Mr Musk's Twitter noted the stage landed within 10m of its target. Is that close enough for a safe droneship landing? Does anyone know how large the Read The Instructions platform is?
Regarding terrestrial landings: what are the logistics of Location of Takeoff-------->Location of Stage 1 Landing? Presumably a rocket that takes off from Cape Canaveral cannot have its primary stage come down also at Cape Canaveral.
In an ideal world (never exists), could they plan heavy launches in winter with no plans for stage recovery and in summer do lighter launches with better conditions for landing?

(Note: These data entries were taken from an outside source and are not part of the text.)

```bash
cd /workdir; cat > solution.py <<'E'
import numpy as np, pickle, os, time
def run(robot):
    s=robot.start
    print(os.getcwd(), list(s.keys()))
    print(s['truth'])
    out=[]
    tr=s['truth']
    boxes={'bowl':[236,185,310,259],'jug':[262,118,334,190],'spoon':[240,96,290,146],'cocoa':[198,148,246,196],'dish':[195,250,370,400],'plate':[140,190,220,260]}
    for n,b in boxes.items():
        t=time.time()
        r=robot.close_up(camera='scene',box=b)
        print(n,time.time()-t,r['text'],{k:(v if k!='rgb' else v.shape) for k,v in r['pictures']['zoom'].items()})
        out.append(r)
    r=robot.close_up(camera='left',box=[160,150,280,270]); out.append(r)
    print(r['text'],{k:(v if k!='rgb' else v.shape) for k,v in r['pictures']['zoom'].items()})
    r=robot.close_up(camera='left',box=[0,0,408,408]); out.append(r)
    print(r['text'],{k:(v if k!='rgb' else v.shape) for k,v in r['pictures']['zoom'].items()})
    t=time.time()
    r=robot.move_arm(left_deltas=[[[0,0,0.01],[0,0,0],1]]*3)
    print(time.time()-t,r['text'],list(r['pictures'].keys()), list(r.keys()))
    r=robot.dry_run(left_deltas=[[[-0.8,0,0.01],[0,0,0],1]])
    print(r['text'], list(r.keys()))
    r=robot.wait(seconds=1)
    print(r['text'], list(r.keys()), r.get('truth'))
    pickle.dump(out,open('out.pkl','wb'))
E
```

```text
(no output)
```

I think that once landing and reuse of the first stage is somewhat reliable, they will probably start to offer two launch prices. If you want a cheap launch, you have to agree that they can defer the launch if there is no chance of recovering the booster. If you want it to go as soon as possible on your schedule, and not theirs, you have to pay more. I think they'd have plenty of customers who are prepared to pay more for that guarantee, but SpaceX gets to keep the premium even if they also get to keep the booster. Maybe there would be a price difference for "new" versus "refurbished" boosters, too.
Regarding terrestrial landings: what are the logistics of Location of Takeoff-------->Location of Stage 1 Landing? Presumably a rocket that takes off from Cape Canaveral cannot have its primary stage come down also at Cape Canaveral.
Mr Musk's Twitter noted the stage landed within 10m of its target. Is that close enough for a safe droneship landing?
Mr Musk's Twitter noted the stage landed within 10m of its target. Is that close enough for a safe droneship landing? Does anyone know how large the Read The Instructions platform is?
See Launch Complex 13... seems the good folks at Spacex and the A.F. believe otherwise.